He was silent and withdrawn. He had wept in his mother’s womb and had been born with his eyes open.
This description of Colonel Aureliano Buendía at birth appears in Chapter 1, establishing his distant, somber, and vigilant nature that remains constant throughout his life. From birth, Aureliano holds himself apart from others but is extremely observant. Throughout the novel, he’s often the first to pick up on things, such as José Arcadio’s excitement over his affair with Pilar Ternera or the hypocrisy of politicians. However, seeing so many things also makes him distant from others, despairing over how much injustice there is in the world.
“Not madness,” Aureliano said. “War. And don’t call me Aurelito anymore. Now I’m Colonel Aureliano Buendía.”
Colonel Aureliano Buendía says this to Don Apolinar Moscote in Chapter 5, as he decides to rebel against the Conservative government. Although Aureliano is initially horrified by the indiscriminate violence of the Liberal leaders in Macondo, the occupation of the Conservatives and their violent abuses of power force Colonel Aureliano Buendía’s hand. Not fully in step with either side, he decides that he will wage war his own way to fight for what he believes is just. This moment marks the transition from Aureliano the withdrawn boy to the mysterious military leader Colonel Aureliano Buendía.

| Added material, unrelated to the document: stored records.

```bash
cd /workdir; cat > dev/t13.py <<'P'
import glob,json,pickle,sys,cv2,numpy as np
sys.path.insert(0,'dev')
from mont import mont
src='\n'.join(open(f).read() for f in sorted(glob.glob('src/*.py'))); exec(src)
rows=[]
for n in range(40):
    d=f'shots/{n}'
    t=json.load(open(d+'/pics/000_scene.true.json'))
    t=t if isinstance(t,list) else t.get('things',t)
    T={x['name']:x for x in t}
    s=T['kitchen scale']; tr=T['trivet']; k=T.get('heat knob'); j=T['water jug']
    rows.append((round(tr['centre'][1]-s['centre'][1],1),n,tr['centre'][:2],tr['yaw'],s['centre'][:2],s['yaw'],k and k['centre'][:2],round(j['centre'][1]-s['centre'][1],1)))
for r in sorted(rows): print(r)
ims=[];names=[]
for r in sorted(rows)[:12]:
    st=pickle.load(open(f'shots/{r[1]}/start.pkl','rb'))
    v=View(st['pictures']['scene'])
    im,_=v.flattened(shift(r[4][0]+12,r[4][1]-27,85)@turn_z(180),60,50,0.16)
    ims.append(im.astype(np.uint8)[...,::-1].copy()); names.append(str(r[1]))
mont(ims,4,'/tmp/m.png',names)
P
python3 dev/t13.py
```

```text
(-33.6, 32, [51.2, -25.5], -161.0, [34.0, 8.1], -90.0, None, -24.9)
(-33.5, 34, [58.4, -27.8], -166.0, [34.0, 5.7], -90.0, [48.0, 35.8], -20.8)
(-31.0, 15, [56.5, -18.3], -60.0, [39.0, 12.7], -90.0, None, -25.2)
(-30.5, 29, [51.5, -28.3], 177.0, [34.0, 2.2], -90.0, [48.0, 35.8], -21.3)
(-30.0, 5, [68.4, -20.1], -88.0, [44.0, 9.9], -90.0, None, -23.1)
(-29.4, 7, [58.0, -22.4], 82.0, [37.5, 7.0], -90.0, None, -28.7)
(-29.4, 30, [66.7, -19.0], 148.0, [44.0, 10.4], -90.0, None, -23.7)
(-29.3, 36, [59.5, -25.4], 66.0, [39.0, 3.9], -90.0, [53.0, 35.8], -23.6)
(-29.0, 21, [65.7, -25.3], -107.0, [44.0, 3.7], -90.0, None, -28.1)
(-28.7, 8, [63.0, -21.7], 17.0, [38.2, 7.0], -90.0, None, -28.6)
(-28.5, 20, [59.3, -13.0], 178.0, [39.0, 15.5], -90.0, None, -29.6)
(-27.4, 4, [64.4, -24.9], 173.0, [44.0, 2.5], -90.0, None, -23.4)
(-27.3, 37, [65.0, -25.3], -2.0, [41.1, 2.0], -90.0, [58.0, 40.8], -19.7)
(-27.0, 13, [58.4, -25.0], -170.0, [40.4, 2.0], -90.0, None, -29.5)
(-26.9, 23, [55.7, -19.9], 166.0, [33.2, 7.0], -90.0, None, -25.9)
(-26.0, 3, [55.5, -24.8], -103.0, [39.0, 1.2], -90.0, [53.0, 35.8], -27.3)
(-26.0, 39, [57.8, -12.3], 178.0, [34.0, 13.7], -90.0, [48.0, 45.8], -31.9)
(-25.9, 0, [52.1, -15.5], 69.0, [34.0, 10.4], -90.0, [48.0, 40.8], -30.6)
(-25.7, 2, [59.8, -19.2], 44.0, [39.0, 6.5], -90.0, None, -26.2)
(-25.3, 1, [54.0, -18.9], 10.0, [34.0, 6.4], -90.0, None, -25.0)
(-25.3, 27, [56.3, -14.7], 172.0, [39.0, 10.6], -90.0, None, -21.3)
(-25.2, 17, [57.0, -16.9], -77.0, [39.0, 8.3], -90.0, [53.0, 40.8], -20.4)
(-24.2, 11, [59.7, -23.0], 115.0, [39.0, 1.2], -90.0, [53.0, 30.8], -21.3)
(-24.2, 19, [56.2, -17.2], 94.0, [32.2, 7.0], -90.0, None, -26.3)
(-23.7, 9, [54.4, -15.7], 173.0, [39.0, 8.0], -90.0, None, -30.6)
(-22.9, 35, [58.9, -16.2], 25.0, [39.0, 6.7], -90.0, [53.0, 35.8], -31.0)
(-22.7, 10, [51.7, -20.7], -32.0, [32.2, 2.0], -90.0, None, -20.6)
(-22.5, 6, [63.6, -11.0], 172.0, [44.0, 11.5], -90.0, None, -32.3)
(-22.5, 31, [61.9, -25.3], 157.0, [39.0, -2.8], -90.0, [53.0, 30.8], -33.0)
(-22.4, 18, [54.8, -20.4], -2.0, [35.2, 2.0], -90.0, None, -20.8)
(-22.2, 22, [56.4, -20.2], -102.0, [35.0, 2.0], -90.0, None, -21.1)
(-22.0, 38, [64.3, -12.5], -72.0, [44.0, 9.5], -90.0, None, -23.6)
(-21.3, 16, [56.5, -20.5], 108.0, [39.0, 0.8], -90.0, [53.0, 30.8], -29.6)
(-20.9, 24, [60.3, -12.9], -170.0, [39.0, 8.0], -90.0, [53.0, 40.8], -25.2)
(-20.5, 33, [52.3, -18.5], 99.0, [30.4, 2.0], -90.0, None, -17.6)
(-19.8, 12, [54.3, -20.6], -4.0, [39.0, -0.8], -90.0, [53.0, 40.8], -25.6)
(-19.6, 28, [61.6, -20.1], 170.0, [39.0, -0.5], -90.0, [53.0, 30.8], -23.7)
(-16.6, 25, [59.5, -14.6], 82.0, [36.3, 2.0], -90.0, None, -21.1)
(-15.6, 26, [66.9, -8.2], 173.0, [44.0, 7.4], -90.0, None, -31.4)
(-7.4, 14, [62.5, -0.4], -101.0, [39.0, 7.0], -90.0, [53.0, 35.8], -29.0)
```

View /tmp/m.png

“What worries me,” he went on, “is that out of so much hatred for the military, out of fighting them so much and thinking about them so much, you’ve ended up as bad as they are. And no ideal in life is worth that much baseness.”
General Moncada says these words to Colonel Aureliano Buendía in Chapter 8, after Colonel Aureliano Buendía’s military tribunal has sentenced Moncada to death. Far from being concerned about his own death, Moncada is worried about Aureliano’s soul. Although on opposite sides, both men have maintained a friendship because they recognize the hypocrisies and injustices inherent in the structures that maintain war, politicians, and military hierarchy. By allowing for General Moncada’s death, Aureliano is sacrificing his ability to see the personal ties that political ideals erase simply to keep the war going.
His only happy moments, since that remote afternoon when his father had taken him to see ice, had taken place in his silver workshop where he passed the time putting little gold fishes together.
This quotation comes from Chapter 9, as Colonel Aureliano Buendía considers his solitude. He has just sanctioned the execution of his closest friend, Colonel Gerineldo Márquez, for high treason because he disagrees with Aureliano’s dilution of their ideals. Aureliano has only found happiness in his fish-making, a solitary activity that involves extreme concentration and patience, and results in something that is perhaps not worth the time it took. Similarly, all the effort and bloodshed he has put into this endless war has resulted in no real change or gain.
She reached the conclusion that the son for whom she would have given her life was simply a man incapable of love.
This quotation comes from Chapter 13, as Úrsula’s eyesight begins to decline. Barely able to look outside, Úrsula turns her sight inward and examines her life and children. Here she realizes that Aureliano, despite being a man of such great passion that he has seventeen sons and becomes a military legend, is nevertheless unable to feel love or tenderness. His lack of true feeling means that he is able to recover from Remedios’s death quickly, and also why he can continue fighting an endless war. He never makes a lasting connection that he isn’t able to sacrifice.